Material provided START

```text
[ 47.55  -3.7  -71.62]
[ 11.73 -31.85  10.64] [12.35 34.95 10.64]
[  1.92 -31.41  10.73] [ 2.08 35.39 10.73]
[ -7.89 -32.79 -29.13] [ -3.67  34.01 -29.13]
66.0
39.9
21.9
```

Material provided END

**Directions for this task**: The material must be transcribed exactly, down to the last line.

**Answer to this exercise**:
```text
[ 47.55  -3.7  -71.62]
[ 11.73 -31.85  10.64] [12.35 34.95 10.64]
[  1.92 -31.41  10.73] [ 2.08 35.39 10.73]
[ -7.89 -32.79 -29.13] [ -3.67  34.01 -29.13]
66.0
39.9
21.9
```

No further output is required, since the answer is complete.